Quantitative MRS of the Human Breast at 3T

There is a great need for improved non-invasive tools for evaluating breast cancer. A technique called magnetic resonance spectroscopy (MRS), generally performed along with a MRI examination, can produce information about the quantities of specific metabolites within a distinct lesion in a breast. The amount of signal produced by choline-containing compounds (tCho) is known to be higher in malignant tumors than in benign and normal tissues. Previous work by a number of groups has demonstrated that measuring tCho can provide clinically useful information. On clinical 1.5 T MR scanners, simply detecting a tCho signal indicates that a suspect lesion is malignant. It has also been shown that the tCho signal decreases in response to successful chemotherapy treatment, suggesting that it can be used as an early indicator of response. These findings are encouraging and demonstrate clinical potential. However, if breast MRS is to be made into a clinically usable tool, it will be necessary to produce quantitative, reliable measurements of tCho, rather than qualitative judgments of detectability. This is particularly critical for performing longitudinal studies, such as monitoring treatment response.
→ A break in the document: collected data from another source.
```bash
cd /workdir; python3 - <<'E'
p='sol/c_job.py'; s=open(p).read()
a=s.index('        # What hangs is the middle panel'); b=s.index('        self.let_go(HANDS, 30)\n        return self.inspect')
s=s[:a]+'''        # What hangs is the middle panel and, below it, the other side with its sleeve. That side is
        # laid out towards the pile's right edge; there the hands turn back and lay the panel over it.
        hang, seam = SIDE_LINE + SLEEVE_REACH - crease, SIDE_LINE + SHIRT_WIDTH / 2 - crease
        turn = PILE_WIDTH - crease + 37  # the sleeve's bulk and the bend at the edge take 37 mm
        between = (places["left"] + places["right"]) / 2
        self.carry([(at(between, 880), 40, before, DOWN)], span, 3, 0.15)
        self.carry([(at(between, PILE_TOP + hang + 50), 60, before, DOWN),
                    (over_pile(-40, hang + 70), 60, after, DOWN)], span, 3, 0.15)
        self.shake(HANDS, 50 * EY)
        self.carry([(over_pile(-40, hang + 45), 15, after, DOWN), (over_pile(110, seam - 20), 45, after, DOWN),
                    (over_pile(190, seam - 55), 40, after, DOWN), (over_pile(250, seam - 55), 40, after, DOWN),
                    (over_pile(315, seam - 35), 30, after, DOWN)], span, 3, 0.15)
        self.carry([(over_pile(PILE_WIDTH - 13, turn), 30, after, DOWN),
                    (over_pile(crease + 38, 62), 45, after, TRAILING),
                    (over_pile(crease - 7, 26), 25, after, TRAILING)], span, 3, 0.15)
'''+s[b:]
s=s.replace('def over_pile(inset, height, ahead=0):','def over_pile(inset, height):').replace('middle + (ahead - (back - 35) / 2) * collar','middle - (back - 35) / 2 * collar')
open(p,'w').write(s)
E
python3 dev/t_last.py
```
Quantitative measurements are also required for performing diagnosis with higher-field scanners, as the increased sensitivity makes tCho detectable in benign lesions and normal breast tissues. The goal of this project is to develop and demonstrate a reliable methodology for making quantitative tCho measurements in breast lesions on clinical 3T MR scanners. The specific aims are to 1) optimize pulse sequences and aquisition methods, 2) evaluate reproducibility and identify sources of error, and 3) demonstrate feasibility of monitoring response to treatment in a small patient study. This translational research project will bring advanced research methods to a clinical MR system, and provide the foundation for large-scale, multi-center trials that are required to evaluate clinical efficacy.